Yours sincerely, Carla
Virginia says... It's not "just" pre-wedding nerves. It is pre-wedding nerves. You ought to listen to them. It's usually after a few years of marriage that little things start to irritate us in our partners. Suddenly, we just can't bear the way he runs his fingers through his hair, or we get goosebumps of rage and horror when he says "penny for your thoughts" yet again. Those irritations are always an omen that something's deeply wrong and nine times out of ten signify the beginning of the end.
Because our rational minds won't accept that everything's over, it's our subconscious that has to shove through all our resistance and come up with childish and rather primitive reactions, to get the message home to us. We find ourselves suddenly recoiling at failings – or sometimes just habits – in the other person that previously we haven't thought twice about. But you're getting the heebie-jeebies before you're even married! Think about it! The moment you get to the honeymoon hotel and find your hapless husband can't understand how to put the key card in your bedroom door, your marriage will, effectively, be over before it's begun.
You're not marrying your father, you're marrying, I hope, a nice, sweet, kind guy who loves you and who has the added bonus of being able to sort out computers – something I bet your father could never do. He's a head man, not a hands man. Perhaps you're the one with the practical skills, not him? I always remember my exasperated husband (no genius at changing lightbulbs), giving me an electric drill for Christmas, and I was totally thrilled. Lots of women are far more practical around the house than men – there's no law that says women must lie lounging in the bath pampering themselves before cooking the supper while their husbands stomp around looking for gates to fix. You seem to be living in the stone age.

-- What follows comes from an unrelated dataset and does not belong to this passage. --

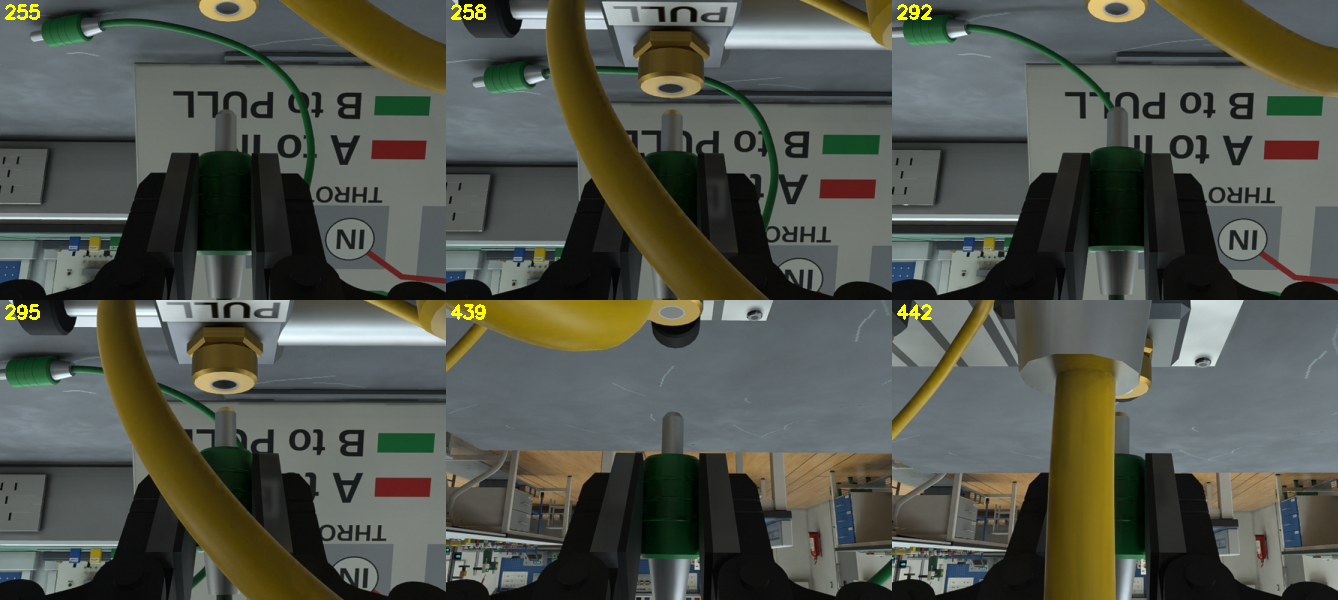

And if you're not that practical, get your dad round to mend the sink and unstick the doors. Or get a handyman – or woman – in. There is more to life than fixing shelves, and perhaps you ought to make a list of all the other qualities your fiancé has – on top of the computer wizardry – to make certain you're not making a mistake before calling it a day.
But frankly, the strength of your feeling about all this makes me certain that what your "nerves" are telling you is that this man just isn't right for you. And bleeding radiators has nothing to do with it.
Readers say...
Love matters more
I was married to a man who could fix things (not very well) and he turned out to be useless at love and commitment. During the six years after my divorce, I learned the rudiments of DIY. My second husband can't fix a plug, put up a shelf or bleed a radiator. He loves me unconditionally, has a brilliant mind and can wash, iron, clean, cook and shop for us because he was an independent bachelor before we met. If we need a handyman, we pay one.
Janet Berridge By email
He's not for you
Oh, for heaven's sake, Carla! If you define true masculinity by a man's ability to mend things, this man is not for you.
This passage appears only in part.